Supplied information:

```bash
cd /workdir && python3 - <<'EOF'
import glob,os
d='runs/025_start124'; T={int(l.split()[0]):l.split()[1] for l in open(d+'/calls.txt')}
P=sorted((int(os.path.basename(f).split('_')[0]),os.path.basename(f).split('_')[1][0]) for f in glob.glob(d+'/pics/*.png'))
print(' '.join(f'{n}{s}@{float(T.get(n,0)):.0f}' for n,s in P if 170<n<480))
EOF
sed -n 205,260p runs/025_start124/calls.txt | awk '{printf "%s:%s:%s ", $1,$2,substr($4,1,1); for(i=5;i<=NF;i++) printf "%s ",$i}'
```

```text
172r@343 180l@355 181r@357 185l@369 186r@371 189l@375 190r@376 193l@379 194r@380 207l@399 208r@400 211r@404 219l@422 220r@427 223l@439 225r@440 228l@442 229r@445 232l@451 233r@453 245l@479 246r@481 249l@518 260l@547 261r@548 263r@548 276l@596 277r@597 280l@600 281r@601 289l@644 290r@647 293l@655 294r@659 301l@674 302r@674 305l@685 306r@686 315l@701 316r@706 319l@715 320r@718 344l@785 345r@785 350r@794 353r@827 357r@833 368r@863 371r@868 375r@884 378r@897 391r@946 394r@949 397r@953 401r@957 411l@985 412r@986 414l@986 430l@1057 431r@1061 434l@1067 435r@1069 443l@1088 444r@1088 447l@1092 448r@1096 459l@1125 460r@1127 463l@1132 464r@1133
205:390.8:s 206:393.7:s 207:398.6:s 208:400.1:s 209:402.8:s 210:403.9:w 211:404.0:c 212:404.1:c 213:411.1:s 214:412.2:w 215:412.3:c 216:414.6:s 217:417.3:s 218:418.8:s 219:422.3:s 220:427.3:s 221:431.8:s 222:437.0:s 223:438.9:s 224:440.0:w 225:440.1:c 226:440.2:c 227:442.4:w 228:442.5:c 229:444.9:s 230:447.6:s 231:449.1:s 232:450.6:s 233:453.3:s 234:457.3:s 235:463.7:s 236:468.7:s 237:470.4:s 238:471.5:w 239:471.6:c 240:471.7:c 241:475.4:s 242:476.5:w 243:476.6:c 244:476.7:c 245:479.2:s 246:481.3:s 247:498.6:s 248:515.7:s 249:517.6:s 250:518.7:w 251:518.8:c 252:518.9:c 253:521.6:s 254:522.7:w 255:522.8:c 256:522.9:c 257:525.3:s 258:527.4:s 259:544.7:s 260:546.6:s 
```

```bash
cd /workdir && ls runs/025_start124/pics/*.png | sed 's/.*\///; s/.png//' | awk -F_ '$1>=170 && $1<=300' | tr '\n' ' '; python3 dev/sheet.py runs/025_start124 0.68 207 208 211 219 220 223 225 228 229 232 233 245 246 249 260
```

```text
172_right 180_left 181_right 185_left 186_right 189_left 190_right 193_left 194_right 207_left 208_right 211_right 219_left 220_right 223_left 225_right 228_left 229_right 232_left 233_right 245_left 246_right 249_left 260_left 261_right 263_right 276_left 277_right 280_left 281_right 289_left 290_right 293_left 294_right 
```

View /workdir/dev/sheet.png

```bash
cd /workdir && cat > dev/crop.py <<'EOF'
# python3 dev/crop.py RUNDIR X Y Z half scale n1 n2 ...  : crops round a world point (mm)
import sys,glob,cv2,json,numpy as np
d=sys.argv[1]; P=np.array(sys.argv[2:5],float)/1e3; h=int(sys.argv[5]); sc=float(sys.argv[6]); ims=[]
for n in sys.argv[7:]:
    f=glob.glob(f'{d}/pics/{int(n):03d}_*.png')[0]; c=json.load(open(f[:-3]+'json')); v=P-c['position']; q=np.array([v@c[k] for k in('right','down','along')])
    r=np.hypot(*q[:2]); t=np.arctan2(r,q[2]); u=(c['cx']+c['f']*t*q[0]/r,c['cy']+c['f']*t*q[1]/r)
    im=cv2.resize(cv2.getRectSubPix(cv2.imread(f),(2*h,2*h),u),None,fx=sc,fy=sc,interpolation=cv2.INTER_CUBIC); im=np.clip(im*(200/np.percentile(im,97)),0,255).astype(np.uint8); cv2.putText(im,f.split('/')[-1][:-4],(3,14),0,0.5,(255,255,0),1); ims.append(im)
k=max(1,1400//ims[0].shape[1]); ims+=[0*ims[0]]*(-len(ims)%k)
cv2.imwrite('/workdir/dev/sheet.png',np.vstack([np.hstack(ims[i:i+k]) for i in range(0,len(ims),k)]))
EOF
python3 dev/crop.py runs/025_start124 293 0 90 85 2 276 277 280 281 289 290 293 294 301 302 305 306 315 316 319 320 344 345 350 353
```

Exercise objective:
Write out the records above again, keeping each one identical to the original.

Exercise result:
```bash
cd /workdir && python3 - <<'EOF'
import glob,os
d='runs/025_start124'; T={int(l.split()[0]):l.split()[1] for l in open(d+'/calls.txt')}
P=sorted((int(os.path.basename(f).split('_')[0]),os.path.basename(f).split('_')[1][0]) for f in glob.glob(d+'/pics/*.png'))
print(' '.join(f'{n}{s}@{float(T.get(n,0)):.0f}' for n,s in P if 170<n<480))
EOF
sed -n 205,260p runs/025_start124/calls.txt | awk '{printf "%s:%s:%s ", $1,$2,substr($4,1,1); for(i=5;i<=NF;i++) printf "%s ",$i}'
```

```text
172r@343 180l@355 181r@357 185l@369 186r@371 189l@375 190r@376 193l@379 194r@380 207l@399 208r@400 211r@404 219l@422 220r@427 223l@439 225r@440 228l@442 229r@445 232l@451 233r@453 245l@479 246r@481 249l@518 260l@547 261r@548 263r@548 276l@596 277r@597 280l@600 281r@601 289l@644 290r@647 293l@655 294r@659 301l@674 302r@674 305l@685 306r@686 315l@701 316r@706 319l@715 320r@718 344l@785 345r@785 350r@794 353r@827 357r@833 368r@863 371r@868 375r@884 378r@897 391r@946 394r@949 397r@953 401r@957 411l@985 412r@986 414l@986 430l@1057 431r@1061 434l@1067 435r@1069 443l@1088 444r@1088 447l@1092 448r@1096 459l@1125 460r@1127 463l@1132 464r@1133
205:390.8:s 206:393.7:s 207:398.6:s 208:400.1:s 209:402.8:s 210:403.9:w 211:404.0:c 212:404.1:c 213:411.1:s 214:412.2:w 215:412.3:c 216:414.6:s 217:417.3:s 218:418.8:s 219:422.3:s 220:427.3:s 221:431.8:s 222:437.0:s 223:438.9:s 224:440.0:w 225:440.1:c 226:440.2:c 227:442.4:w 228:442.5:c 229:444.9:s 230:447.6:s 231:449.1:s 232:450.6:s 233:453.3:s 234:457.3:s 235:463.7:s 236:468.7:s 237:470.4:s 238:471.5:w 239:471.6:c 240:471.7:c 241:475.4:s 242:476.5:w 243:476.6:c 244:476.7:c 245:479.2:s 246:481.3:s 247:498.6:s 248:515.7:s 249:517.6:s 250:518.7:w 251:518.8:c 252:518.9:c 253:521.6:s 254:522.7:w 255:522.8:c 256:522.9:c 257:525.3:s 258:527.4:s 259:544.7:s 260:546.6:s 
```

```bash
cd /workdir && ls runs/025_start124/pics/*.png | sed 's/.*\///; s/.png//' | awk -F_ '$1>=170 && $1<=300' | tr '\n' ' '; python3 dev/sheet.py runs/025_start124 0.68 207 208 211 219 220 223 225 228 229 232 233 245 246 249 260
```

```text
172_right 180_left 181_right 185_left 186_right 189_left 190_right 193_left 194_right 207_left 208_right 211_right 219_left 220_right 223_left 225_right 228_left 229_right 232_left 233_right 245_left 246_right 249_left 260_left 261_right 263_right 276_left 277_right 280_left 281_right 289_left 290_right 293_left 294_right 
```

View /workdir/dev/sheet.png

```bash
cd /workdir && cat > dev/crop.py <<'EOF'
# python3 dev/crop.py RUNDIR X Y Z half scale n1 n2 ...  : crops round a world point (mm)
import sys,glob,cv2,json,numpy as np
d=sys.argv[1]; P=np.array(sys.argv[2:5],float)/1e3; h=int(sys.argv[5]); sc=float(sys.argv[6]); ims=[]
for n in sys.argv[7:]:
    f=glob.glob(f'{d}/pics/{int(n):03d}_*.png')[0]; c=json.load(open(f[:-3]+'json')); v=P-c['position']; q=np.array([v@c[k] for k in('right','down','along')])
    r=np.hypot(*q[:2]); t=np.arctan2(r,q[2]); u=(c['cx']+c['f']*t*q[0]/r,c['cy']+c['f']*t*q[1]/r)
    im=cv2.resize(cv2.getRectSubPix(cv2.imread(f),(2*h,2*h),u),None,fx=sc,fy=sc,interpolation=cv2.INTER_CUBIC); im=np.clip(im*(200/np.percentile(im,97)),0,255).astype(np.uint8); cv2.putText(im,f.split('/')[-1][:-4],(3,14),0,0.5,(255,255,0),1); ims.append(im)
k=max(1,1400//ims[0].shape[1]); ims+=[0*ims[0]]*(-len(ims)%k)
cv2.imwrite('/workdir/dev/sheet.png',np.vstack([np.hstack(ims[i:i+k]) for i in range(0,len(ims),k)]))
EOF
python3 dev/crop.py runs/025_start124 293 0 90 85 2 276 277 280 281 289 290 293 294 301 302 305 306 315 316 319 320 344 345 350 353
```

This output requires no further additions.